The Eighth Circuit agreed with the district court that the July 2010 opinion of the doctor, who was a treating neurologist (not a psychiatrist), and the assertions in the affidavit failed to meet the patient’s burden of showing that he was insane at the time his cause of action accrued.
The continuing violations issue. The patient next argued that each ingestion of Mirapex gave rise to a separate and distinct claim. Therefore, he reasoned, damages for injuries suffered due to dosages of Mirapex taken within two years of December 30, 2010, were not barred by the statute of limitations. In effect, he contended that taking each dose of Mirapex gave rise to nearly 5,000 distinct and separate claims. The appeals court found that this "counter-intuitive argument" was without merit.
Although the patient invoked this principle in arguing to the district court and on appeal, he failed to identify what present, ongoing violation existed after his cause of action had accrued. His claims were based on the theory that the defendants’ failure to adequately warn him of the behavioral side effects of taking Mirapex led to compulsive gambling and financial ruin. However, the appellate panel noted that Mirapex was FDA-approved for treating Parkinson’s disease, and was prescribed by his treating neurologist for this purpose. Under these circumstances, the court said, it was logical to conclude that there was a single wrongdoing that ended—accrued—in early 2008 when the patient learned that his compulsive behaviors may have been caused by taking Mirapex.

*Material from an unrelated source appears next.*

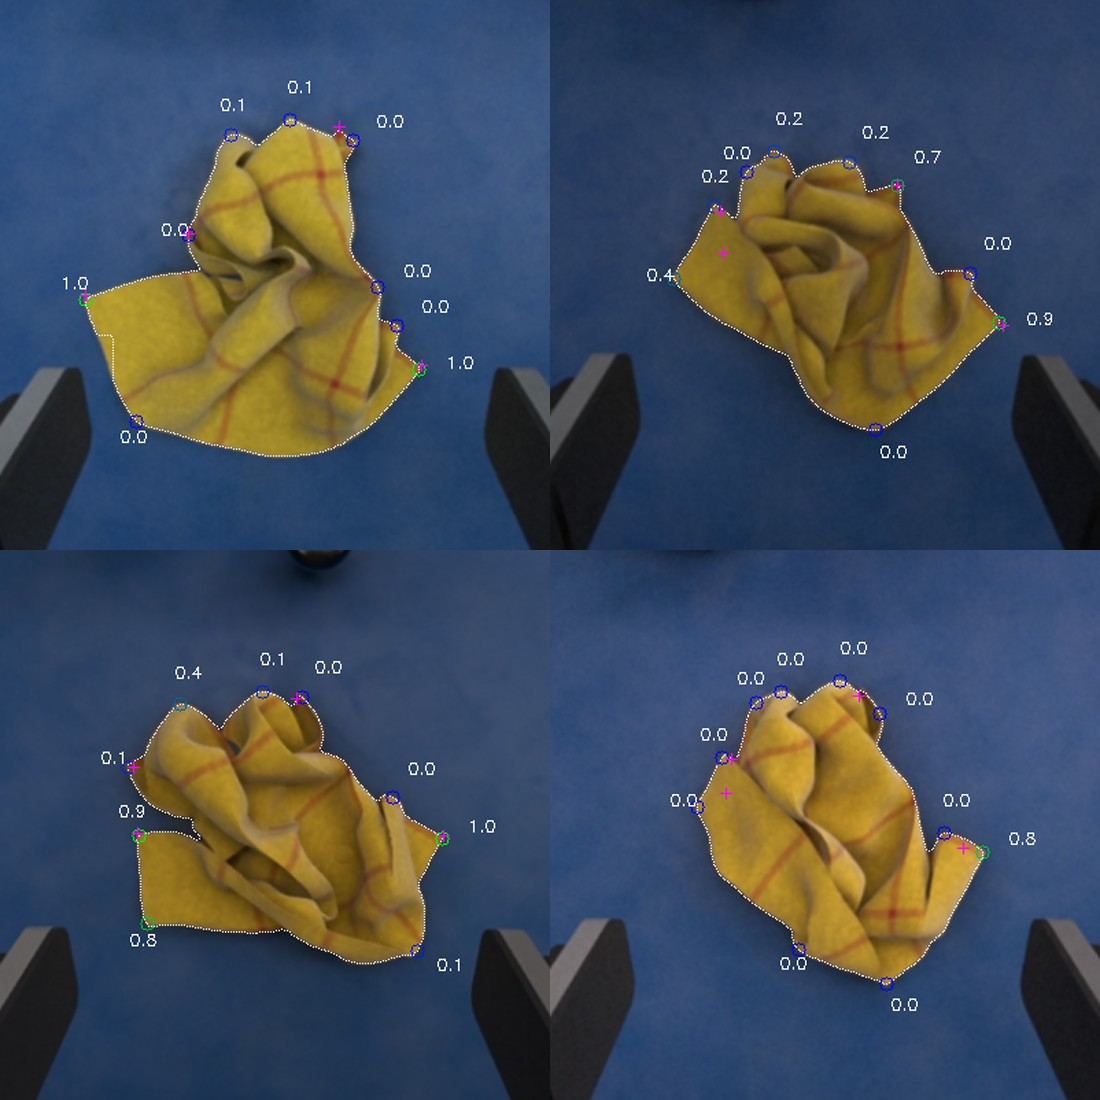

Thus, although his alleged injuries increased when he persisted in voluntarily taking Mirapex for another two years, those later injuries were time-barred, the court concluded.
This case is No. 17-2204.
Attorneys: Will D. Nefzger (William D. Nefzger, PLLC) for Marc Mancini. Bruce R. Parker (Venable LLP) and Scott A. Smith (Smith Legal PLLC) for Boehringer Ingelheim Pharmaceuticals, Inc. Lori B. Leskin (Arnold & Porter Kaye Scholer LLP) and Joseph Michael Price (Faegre Baker Daniels LLP) for Pfizer, Inc. and Pharmacia Corp.
Companies: Boehringer Ingelheim Pharmaceuticals, Inc.; Pfizer, Inc.; Pharmacia Corp.